New course introduces Azerbaijani music to students

May 19, 2013, 10:42 p.m.

As part of an ongoing partnership with the San Francisco World Music Festival, the Department of Music offered a course on the music and culture of Azerbaijan—intended to help promote world music and global activism—this quarter.

Stephen Sano M.A. ’91 DMA ’94, the department’s chair, said the course allowed the program to expand its outreach to minority populations within the musical community.

“Stanford has always been known as a place where traditional Western European classical music was the focus,” he said. “[The school] has a majority-minority student population, and students are coming in with these amazing levels of expertise. We are trying to service that population, and this is one of the courses that addresses that.”

The class, which combines both lectures and practicums, is taught by Krystal Barghelame ’09 M.A. ’09, a musician of Azerbaijani descent who teaches the academic and contextual material, and Imamyar Hasanov, a native of Azerbaijan and a contemporary practitioner of Azerbaijani music. Sano noted that the combination offers students background on the region’s “history, context, musical history and the learning of the art form itself.”

While at Stanford, Barghelame pursued a co-terminal master’s degree with a focus in Persian poetry in addition to studying ethnomusicology. Although she currently works at a software company in Palo Alto, she contributes to the class in her spare time.

“I loved Stanford, and want [in] any way I can [to] be an instrument in bringing enriching experiences to Stanford students,” she said.

Barghelame described Hasanov, whose instrument of choice is the bowed spiked fiddle and who has toured all over the world playing Azerbaijani music, as providing both the musical expertise and teaching ability to lead a successful class.

“In a class where you have students from all different backgrounds, he is able to tune in to what each student’s background is, whether an Arabic oud [a mandolin-like instrument] or a violin—he can tune into instruments and students in a beautiful way,” Barghelame said.

In its inaugural offering, the course has 16 enrolled students. According to the instructors, no level of musical fluency was required to enroll.

“Obviously if you have expertise in any of the forms, it is welcome,” Sano said. “All courses are similar, we welcome it but it’s not required.”

According to Barghelame, the course was prompted by a departmental desire to branch out into different forms of music, a movement led in part by new ethnomusicologist Anna Schultz.

“Anna has offered several courses and been instrumental in bringing specialists in Indian music to campus,” Sano said. “The ethnomusicology part of our office has just exploded in the last few years.”

According to Barghelame, her course was no exception to Schultz’s influence.

“This course brings in new approaches to ethnomusicology, and reinvents how we do ethnography,” Barghelame said.

The two instructors expressed hope that the course would expand the musical—and educational—horizons of its students.

“We have a diversity of students, and that is what we wanted.
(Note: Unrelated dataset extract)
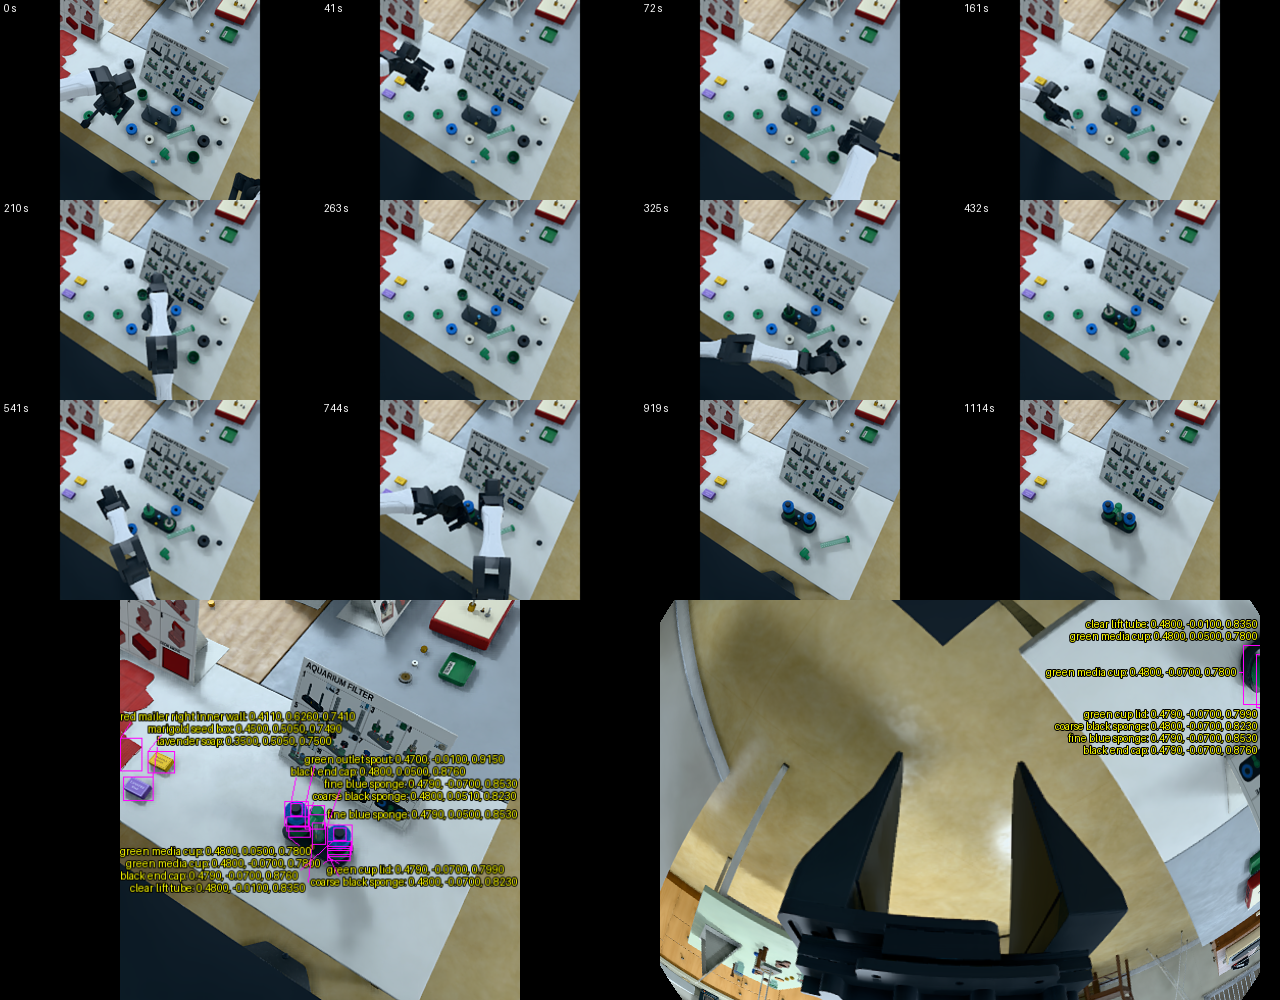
There are backgrounds in Persian, Middle Eastern, jazz and Western music—incredible diversity in the class,” Barghelame said. “Our goal for these students is to get contact with a new music system and learn about a whole new theory while diversifying their own musical vocabulary.”

Students participating in the class also have the opportunity to perform in the San Francisco World Music Festival, a program that incorporates different multimedia elements to tell stories and think about innovative ways of presenting traditional music traditions from a range of cultures.

“We’ll have real time satellite performances and film crews out in locations around the world streaming musicians and tying to create immediacy and connection with that part of the world,” Barghelame said. “The [festival] thinks about tradition and modernity in a new way. It makes music traditions engaging for an audience that isn’t familiar with them.”

Through their active engagement with Azerbaijani culture, students in the course have embraced the festival’s incorporation of means of communication that create connections with other parts of the world through music.

“Instead of writing papers, students write [on] a blog,” Barghelame said. “We are establishing a network between Stanford and Azerbaijan. We don’t want them to just absorb the information they are learning, but to contribute to the global forum and express their opinions on encountering and learning about a new culture.”

On top of learning about the history and culture of Azerbaijani music, students will also participate in a practicum, culminating in a final performance for the Stanford community. The course’s success might encourage future collaborations with the World Music Festival.